They marched at a faster pace the next day, and despite the improvements he’d made to his pack, Tryle found it difficult to keep up. Overnight, the terrain had changed from flat forest trails to seemingly endless chains of smaller hills. Up and down they went, their pack straps cutting into their shoulders, arms held out in front of them for balance.
To make matters worse, around noontime a light drizzle of rain fell through the trees, and while Tryle’s pack stayed dry from his DIY waterproofing, finding safe footing on the muddy trail became a treacherous task.
After nearly twisting his ankle turning on a particularly windy switchback trail, Tryle decided then and there to ditch his extra-heavy breaching gear the next chance he got. The only problem was doing it when nobody was looking; they didn’t stop for lunch, and bathroom breaks were taken in groups (goblins were culturally famous for communal defecation on trips like these).
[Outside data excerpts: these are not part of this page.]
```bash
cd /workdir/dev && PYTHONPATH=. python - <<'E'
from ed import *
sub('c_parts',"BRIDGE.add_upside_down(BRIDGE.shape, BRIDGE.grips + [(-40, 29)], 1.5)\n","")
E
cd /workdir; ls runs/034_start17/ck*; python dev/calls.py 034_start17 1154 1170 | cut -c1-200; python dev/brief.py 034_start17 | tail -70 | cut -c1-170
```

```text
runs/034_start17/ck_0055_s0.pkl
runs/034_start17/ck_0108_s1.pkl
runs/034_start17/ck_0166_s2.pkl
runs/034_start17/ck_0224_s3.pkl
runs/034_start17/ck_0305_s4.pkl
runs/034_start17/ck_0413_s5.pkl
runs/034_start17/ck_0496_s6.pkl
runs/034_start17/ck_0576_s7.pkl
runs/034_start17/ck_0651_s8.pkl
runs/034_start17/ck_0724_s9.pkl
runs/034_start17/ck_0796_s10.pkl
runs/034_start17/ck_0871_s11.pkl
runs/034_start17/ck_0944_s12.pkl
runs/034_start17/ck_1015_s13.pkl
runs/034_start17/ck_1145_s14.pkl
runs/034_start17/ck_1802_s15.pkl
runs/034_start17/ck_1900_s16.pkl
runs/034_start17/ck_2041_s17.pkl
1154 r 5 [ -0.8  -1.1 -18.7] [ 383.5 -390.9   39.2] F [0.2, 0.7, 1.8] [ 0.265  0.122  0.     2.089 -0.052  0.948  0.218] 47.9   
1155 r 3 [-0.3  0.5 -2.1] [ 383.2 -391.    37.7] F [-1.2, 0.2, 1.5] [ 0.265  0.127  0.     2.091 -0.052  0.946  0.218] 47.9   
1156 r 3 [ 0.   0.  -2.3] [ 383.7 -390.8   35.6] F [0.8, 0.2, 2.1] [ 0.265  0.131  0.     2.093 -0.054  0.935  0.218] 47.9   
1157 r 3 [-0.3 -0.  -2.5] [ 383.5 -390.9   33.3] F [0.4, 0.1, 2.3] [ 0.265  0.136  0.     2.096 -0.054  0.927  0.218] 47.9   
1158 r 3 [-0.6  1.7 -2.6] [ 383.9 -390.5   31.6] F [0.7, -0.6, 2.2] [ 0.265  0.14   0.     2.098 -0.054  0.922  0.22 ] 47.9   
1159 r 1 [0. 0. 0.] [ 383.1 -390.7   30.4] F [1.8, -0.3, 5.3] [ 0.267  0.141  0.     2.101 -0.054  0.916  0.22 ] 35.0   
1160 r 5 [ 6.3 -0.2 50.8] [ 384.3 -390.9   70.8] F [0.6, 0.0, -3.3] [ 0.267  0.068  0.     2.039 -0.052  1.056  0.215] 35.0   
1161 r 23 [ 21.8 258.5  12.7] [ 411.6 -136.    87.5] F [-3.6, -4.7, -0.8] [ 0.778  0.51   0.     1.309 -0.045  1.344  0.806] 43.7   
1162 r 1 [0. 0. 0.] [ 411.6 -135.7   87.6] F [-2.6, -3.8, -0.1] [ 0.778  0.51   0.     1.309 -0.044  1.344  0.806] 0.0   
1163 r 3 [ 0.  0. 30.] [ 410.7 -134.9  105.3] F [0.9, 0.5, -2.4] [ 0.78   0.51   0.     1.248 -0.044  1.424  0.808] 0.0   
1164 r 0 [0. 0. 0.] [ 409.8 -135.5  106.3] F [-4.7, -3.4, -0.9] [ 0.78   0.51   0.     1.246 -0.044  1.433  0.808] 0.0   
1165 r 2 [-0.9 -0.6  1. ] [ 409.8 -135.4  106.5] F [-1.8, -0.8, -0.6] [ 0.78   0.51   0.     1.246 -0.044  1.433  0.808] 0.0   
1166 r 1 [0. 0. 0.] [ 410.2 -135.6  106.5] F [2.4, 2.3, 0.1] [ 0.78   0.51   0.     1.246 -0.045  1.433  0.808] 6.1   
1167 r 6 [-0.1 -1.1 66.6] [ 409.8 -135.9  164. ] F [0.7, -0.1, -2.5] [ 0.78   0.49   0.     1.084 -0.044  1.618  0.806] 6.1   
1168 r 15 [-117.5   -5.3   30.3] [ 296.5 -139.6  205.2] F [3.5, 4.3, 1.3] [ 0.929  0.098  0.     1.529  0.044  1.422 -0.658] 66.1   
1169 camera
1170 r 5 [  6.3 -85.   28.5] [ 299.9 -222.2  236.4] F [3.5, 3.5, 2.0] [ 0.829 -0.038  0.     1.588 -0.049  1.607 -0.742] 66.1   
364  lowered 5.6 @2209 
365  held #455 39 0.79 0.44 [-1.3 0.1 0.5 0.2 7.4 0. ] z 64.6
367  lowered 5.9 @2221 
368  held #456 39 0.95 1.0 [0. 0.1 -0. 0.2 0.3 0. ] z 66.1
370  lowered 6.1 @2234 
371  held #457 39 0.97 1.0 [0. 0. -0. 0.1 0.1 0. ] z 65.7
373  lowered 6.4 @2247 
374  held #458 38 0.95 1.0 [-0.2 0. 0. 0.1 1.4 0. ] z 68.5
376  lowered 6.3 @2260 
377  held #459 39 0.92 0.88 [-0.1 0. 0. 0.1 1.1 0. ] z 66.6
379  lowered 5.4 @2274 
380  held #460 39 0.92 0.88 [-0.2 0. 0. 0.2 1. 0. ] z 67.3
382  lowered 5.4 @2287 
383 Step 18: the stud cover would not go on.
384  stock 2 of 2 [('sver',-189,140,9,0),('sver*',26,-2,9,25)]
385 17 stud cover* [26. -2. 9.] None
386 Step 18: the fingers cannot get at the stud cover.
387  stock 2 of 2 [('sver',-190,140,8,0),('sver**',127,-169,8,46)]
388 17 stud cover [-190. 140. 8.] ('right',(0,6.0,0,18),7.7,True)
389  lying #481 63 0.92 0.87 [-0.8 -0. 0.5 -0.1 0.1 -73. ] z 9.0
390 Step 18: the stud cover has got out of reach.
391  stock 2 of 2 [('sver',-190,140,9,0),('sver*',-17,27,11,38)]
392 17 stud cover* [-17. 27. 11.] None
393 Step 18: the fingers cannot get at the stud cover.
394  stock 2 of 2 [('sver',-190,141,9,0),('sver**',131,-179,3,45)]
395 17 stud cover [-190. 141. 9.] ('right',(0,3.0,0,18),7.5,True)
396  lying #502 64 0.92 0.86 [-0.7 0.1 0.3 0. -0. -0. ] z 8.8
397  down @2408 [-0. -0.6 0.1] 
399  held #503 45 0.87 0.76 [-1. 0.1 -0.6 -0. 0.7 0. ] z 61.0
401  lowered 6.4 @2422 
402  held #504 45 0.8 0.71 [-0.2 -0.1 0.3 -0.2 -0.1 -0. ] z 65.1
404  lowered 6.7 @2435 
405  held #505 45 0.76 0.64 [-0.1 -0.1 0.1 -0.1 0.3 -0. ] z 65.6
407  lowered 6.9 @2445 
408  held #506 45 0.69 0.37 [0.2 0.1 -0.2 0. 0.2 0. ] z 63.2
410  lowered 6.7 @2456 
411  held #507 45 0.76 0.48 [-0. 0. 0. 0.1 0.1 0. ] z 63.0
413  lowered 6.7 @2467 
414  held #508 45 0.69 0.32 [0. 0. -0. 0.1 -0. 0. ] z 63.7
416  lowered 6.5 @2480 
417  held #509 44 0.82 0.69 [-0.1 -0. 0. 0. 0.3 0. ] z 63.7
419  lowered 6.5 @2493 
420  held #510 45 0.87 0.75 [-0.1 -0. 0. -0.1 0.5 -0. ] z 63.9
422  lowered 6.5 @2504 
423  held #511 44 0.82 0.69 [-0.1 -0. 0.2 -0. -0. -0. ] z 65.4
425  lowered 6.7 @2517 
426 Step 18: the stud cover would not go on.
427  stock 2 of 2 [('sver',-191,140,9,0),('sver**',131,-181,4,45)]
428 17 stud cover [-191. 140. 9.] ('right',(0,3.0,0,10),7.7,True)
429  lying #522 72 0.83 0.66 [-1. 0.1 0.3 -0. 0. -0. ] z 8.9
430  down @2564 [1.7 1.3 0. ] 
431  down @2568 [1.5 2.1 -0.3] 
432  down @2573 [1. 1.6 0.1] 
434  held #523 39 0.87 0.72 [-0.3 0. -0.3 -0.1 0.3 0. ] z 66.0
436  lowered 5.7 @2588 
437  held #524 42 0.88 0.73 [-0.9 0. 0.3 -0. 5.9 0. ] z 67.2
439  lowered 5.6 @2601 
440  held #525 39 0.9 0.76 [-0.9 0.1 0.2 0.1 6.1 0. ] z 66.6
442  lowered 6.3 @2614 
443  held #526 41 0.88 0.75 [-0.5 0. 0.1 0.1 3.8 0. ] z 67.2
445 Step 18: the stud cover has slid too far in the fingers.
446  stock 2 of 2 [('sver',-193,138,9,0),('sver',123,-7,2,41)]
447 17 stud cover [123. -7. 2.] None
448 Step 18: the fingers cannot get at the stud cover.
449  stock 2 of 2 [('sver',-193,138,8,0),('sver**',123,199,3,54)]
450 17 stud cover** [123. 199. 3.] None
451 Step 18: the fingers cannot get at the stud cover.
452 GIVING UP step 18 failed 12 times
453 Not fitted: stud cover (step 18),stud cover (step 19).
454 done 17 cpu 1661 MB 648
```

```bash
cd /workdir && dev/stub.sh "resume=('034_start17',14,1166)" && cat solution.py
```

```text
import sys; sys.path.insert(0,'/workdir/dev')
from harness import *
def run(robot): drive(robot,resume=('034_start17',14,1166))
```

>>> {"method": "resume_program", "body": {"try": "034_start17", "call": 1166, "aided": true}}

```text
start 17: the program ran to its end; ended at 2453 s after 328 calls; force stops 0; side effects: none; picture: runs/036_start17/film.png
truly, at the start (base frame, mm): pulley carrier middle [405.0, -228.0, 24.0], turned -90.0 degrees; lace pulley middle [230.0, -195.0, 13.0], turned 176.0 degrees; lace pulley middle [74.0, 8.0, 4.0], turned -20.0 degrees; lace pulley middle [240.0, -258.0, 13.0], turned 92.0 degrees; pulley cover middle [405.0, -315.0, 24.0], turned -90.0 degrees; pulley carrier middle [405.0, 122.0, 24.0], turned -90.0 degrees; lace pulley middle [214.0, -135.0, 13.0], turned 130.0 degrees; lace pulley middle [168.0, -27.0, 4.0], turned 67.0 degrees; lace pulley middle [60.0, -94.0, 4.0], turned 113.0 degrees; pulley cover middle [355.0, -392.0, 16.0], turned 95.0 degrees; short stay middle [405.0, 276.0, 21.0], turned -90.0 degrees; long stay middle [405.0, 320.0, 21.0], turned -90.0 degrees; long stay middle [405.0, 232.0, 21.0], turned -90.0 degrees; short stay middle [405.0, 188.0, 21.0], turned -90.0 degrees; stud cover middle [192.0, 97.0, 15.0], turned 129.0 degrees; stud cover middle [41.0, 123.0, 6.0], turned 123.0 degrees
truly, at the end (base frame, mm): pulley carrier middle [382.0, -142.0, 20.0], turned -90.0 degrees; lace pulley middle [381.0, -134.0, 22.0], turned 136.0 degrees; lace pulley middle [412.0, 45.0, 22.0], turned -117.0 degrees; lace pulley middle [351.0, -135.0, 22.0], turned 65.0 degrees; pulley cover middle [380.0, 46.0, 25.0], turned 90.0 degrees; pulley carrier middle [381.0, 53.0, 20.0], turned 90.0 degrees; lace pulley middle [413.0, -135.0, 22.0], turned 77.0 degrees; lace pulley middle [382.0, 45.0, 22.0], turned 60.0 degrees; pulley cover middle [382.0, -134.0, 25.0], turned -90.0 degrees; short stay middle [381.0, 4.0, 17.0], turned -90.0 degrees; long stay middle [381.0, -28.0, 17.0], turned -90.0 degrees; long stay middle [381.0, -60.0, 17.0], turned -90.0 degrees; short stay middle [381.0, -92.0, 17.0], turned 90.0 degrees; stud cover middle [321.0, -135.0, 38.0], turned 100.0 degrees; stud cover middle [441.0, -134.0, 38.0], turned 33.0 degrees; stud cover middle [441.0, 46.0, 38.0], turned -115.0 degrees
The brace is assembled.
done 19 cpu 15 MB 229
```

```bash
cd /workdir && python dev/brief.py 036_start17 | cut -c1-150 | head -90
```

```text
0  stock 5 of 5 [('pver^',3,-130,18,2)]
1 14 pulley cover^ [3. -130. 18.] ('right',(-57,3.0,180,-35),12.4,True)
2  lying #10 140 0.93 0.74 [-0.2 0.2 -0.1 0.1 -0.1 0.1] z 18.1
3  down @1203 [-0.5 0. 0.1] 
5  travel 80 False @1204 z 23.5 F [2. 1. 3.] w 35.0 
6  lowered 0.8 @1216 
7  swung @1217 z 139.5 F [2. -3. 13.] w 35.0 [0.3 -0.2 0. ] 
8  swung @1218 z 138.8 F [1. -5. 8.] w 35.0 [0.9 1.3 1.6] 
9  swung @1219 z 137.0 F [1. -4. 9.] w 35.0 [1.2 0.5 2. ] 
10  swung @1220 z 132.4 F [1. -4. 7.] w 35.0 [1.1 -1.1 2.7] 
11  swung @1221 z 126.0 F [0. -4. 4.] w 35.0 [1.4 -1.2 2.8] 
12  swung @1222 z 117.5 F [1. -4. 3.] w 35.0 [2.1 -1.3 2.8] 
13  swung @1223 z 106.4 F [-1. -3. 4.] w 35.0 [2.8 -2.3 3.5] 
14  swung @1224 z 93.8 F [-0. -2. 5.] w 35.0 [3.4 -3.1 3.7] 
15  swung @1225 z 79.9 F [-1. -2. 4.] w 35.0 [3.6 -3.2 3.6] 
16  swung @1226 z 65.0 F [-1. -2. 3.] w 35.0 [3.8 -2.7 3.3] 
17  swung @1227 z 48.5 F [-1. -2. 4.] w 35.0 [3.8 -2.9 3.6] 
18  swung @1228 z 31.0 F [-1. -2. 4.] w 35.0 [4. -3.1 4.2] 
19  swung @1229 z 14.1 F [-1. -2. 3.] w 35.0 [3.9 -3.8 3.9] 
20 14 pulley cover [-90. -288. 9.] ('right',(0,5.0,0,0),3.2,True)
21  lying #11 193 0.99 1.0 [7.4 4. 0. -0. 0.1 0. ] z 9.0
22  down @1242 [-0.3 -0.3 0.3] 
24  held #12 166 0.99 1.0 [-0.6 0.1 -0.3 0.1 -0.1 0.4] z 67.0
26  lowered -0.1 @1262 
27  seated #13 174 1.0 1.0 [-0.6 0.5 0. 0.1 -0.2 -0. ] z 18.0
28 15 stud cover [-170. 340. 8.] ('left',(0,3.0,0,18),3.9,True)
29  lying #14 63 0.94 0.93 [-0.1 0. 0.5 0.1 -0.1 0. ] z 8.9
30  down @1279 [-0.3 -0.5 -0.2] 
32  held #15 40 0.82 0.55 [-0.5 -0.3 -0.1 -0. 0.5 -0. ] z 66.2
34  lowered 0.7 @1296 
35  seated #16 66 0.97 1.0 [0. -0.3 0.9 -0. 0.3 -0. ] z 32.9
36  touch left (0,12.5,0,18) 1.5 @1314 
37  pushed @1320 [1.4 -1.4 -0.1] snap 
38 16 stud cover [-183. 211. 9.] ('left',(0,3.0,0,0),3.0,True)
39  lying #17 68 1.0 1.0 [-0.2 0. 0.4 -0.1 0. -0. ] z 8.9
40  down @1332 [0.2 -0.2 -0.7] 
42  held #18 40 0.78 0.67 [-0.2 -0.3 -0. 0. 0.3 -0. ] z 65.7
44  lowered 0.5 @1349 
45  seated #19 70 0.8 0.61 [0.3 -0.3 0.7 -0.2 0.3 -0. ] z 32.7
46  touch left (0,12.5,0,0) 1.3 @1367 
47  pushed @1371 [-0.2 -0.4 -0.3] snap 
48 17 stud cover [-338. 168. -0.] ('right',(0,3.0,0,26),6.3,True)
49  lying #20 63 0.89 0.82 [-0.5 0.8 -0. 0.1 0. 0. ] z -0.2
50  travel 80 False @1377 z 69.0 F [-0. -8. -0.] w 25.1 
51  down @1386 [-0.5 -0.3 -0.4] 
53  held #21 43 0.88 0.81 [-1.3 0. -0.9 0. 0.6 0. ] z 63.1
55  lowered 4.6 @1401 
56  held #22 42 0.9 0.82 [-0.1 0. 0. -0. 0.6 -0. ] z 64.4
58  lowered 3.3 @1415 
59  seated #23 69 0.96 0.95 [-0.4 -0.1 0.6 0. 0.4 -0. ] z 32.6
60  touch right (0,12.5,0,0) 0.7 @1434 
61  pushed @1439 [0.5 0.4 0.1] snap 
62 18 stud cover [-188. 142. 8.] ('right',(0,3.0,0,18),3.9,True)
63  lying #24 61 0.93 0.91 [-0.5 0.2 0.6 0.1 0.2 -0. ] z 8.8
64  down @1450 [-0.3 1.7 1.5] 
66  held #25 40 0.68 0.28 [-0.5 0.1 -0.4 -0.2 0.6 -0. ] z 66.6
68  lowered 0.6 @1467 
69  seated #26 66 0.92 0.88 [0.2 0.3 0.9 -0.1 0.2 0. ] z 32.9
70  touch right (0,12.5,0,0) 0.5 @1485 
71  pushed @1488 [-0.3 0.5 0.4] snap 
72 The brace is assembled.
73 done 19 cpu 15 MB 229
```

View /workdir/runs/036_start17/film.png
Luckily, Tryle didn’t need to solve this problem. By late afternoon, the skies cleared. The rain dried up under the dull rays of the lowering red sun. They came to the top of a grassy hillock and Jrunta called for them to rest. The weary goblins cursed under their breaths and massaged their aching backs. A few flopped onto their backs, chests heaving.
But then Jrunta, after consulting with Yorin over his roughly drawn maps, declared:
“Okay, grubs — I think we’ve made it.”
Just like that, they all perked up. Spirits rose instantly like a cork in water. It hardly seemed real. After nearly two days of traveling, they had finally arrived at the borders of the Woodlands?
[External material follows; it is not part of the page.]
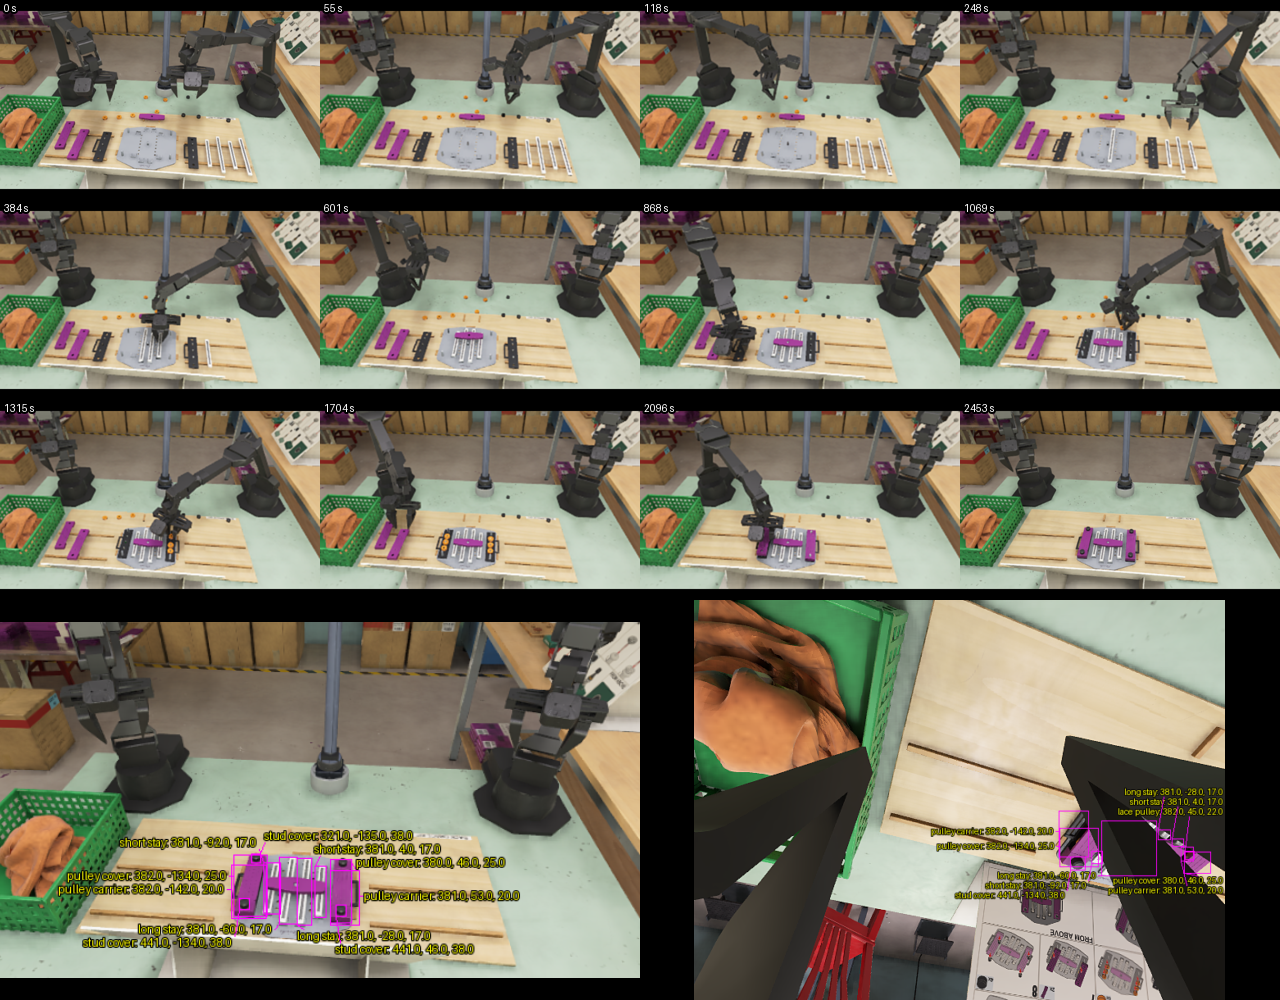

A semicircle of trees grew around the crown of the hilltop, leaving a space facing away from the direction they’d come. On either side, valleys dipped between other round hill peaks, like the spines of a dinosaur. The goblins gathered around the gap, exclamations of wonder and excitement sweeping through them.
At the rear of all the jostling bodies, Tryle stood on a rock to see what they were looking at, and the sight took his breath away.
Laid out like a tapestry before him, a long slope of woods flattened onto a lush, green field that stretched as far as the eye could see. Roads crisscrossed its verdant surface in thin tanned stripes. Most prominent of all was the giant river snaking around the borders of the fields like a glossy band of blue, satin cloth.
So this is what the world outside the Woodlands looks like, thought Tryle.
About a quarter of a mile from the base of their hill was a squat building. From its top puffed faint jets of smoke out a chimney. The granny’s cottage.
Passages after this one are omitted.